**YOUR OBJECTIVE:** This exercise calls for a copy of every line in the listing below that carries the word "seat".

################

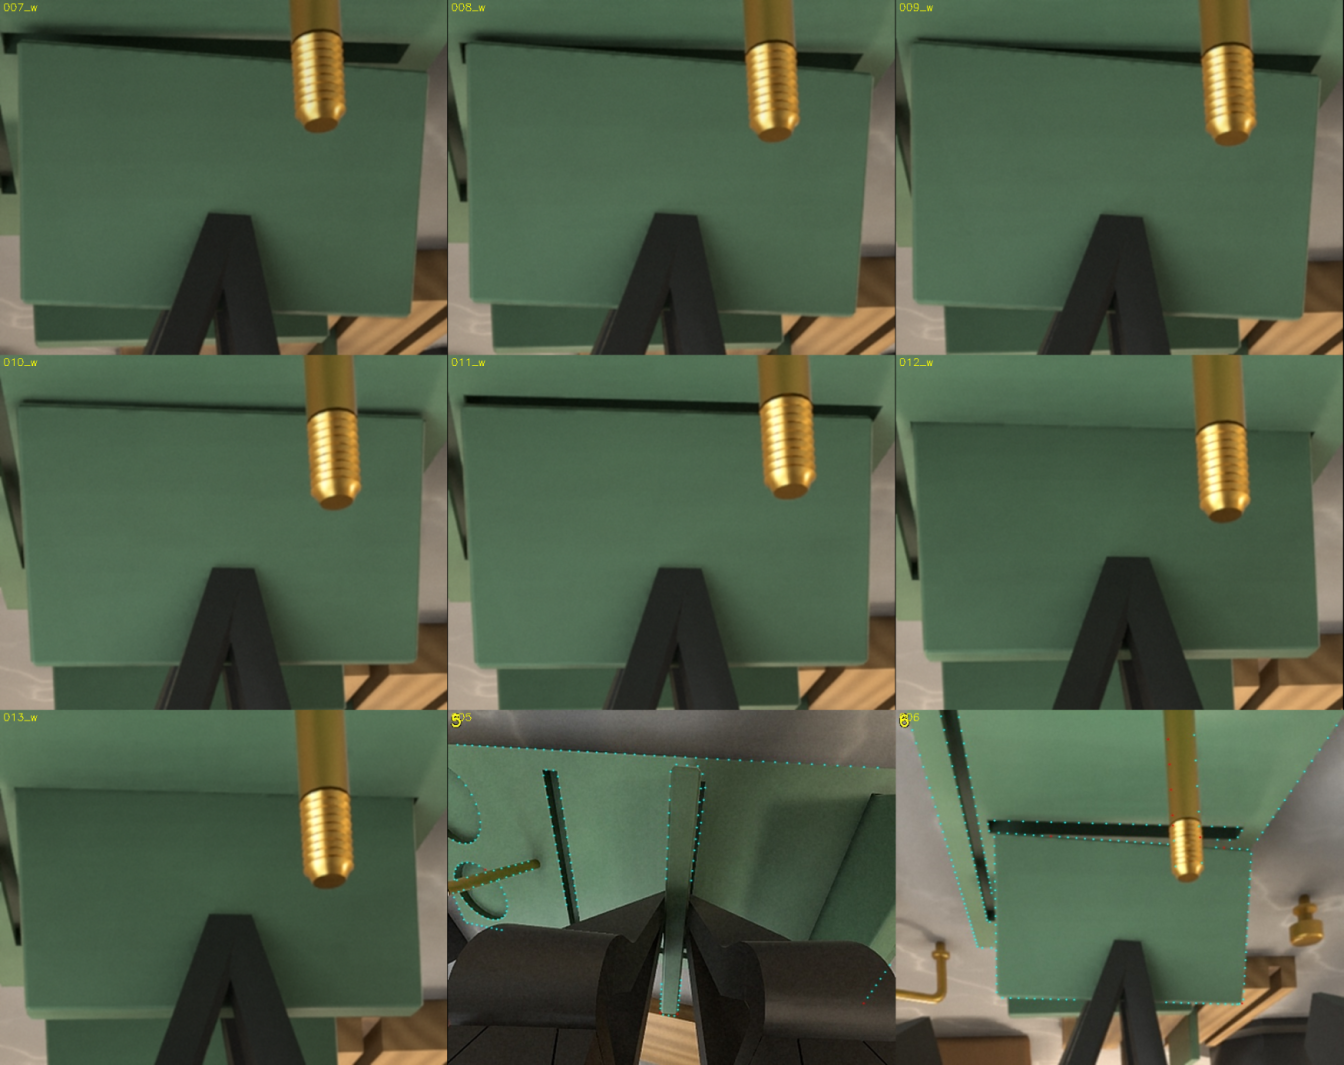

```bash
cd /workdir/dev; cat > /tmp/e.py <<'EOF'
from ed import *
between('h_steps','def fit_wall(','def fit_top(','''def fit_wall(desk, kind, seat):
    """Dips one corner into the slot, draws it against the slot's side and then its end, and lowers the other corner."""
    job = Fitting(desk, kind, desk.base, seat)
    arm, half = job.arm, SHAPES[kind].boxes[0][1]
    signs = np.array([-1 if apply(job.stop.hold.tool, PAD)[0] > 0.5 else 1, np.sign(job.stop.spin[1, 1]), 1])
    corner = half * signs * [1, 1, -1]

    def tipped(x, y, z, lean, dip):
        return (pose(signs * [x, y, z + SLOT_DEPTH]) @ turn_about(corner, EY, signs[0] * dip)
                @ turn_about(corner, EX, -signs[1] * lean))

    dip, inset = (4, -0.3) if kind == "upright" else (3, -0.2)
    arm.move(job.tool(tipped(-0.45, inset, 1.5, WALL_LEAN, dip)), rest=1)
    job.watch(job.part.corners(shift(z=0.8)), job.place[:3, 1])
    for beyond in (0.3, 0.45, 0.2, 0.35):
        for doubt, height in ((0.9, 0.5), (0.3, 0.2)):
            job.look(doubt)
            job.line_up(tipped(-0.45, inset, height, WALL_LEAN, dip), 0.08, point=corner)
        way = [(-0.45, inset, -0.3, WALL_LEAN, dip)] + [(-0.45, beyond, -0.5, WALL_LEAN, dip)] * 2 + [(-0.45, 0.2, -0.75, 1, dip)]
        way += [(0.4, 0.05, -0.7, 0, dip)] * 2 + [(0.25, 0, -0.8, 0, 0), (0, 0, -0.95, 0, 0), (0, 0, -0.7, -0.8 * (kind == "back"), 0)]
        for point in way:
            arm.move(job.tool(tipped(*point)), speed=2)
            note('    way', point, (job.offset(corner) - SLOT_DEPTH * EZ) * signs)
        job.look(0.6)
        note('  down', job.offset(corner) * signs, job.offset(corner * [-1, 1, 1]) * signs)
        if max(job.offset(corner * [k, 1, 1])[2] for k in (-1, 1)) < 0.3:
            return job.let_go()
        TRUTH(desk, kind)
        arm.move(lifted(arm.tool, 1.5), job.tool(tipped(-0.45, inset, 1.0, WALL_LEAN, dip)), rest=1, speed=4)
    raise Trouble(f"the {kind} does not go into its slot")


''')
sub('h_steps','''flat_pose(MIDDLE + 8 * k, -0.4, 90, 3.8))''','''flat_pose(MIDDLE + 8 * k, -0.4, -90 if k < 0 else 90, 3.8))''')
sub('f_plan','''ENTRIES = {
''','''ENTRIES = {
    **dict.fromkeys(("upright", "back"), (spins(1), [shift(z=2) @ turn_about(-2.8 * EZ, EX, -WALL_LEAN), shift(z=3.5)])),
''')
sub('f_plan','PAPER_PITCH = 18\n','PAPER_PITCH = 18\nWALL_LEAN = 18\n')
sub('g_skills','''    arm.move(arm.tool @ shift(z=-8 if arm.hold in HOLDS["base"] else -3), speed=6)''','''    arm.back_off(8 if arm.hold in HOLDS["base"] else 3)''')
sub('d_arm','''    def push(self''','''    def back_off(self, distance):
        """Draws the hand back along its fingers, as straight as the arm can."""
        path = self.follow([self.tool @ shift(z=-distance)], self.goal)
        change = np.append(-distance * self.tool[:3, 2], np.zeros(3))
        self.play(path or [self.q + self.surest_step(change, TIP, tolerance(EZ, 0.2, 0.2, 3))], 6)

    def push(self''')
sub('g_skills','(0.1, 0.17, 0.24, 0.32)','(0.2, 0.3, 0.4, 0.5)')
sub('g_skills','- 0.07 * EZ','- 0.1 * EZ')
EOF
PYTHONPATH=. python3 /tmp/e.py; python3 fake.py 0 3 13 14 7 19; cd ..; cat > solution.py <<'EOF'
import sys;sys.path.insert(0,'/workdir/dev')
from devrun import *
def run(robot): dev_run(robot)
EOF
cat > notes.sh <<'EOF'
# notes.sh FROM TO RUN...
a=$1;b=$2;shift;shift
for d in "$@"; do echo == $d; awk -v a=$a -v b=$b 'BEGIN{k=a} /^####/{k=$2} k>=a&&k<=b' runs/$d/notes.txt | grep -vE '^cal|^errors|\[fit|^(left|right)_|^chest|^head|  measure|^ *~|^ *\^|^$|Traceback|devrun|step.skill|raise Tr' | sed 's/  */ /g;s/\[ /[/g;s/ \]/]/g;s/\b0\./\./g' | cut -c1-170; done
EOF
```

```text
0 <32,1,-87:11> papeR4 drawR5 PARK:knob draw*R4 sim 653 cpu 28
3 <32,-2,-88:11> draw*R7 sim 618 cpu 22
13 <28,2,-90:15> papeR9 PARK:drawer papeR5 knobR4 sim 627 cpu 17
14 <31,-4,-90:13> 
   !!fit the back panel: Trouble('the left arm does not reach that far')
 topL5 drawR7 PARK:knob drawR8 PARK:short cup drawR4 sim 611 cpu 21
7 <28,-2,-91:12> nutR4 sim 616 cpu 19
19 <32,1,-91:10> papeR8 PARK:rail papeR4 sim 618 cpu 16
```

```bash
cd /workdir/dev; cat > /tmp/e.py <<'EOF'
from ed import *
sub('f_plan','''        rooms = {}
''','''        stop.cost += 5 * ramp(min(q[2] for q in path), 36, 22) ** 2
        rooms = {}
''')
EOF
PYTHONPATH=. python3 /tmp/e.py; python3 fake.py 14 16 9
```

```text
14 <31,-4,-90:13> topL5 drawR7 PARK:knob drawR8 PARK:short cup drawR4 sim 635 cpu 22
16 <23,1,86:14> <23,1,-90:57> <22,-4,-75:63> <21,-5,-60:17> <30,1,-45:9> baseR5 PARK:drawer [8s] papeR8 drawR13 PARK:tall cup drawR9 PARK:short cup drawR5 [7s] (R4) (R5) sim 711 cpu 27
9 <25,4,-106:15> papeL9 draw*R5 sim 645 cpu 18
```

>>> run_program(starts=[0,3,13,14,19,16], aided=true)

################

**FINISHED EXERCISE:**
between('h_steps','def fit_wall(','def fit_top(','''def fit_wall(desk, kind, seat):
    job = Fitting(desk, kind, desk.base, seat)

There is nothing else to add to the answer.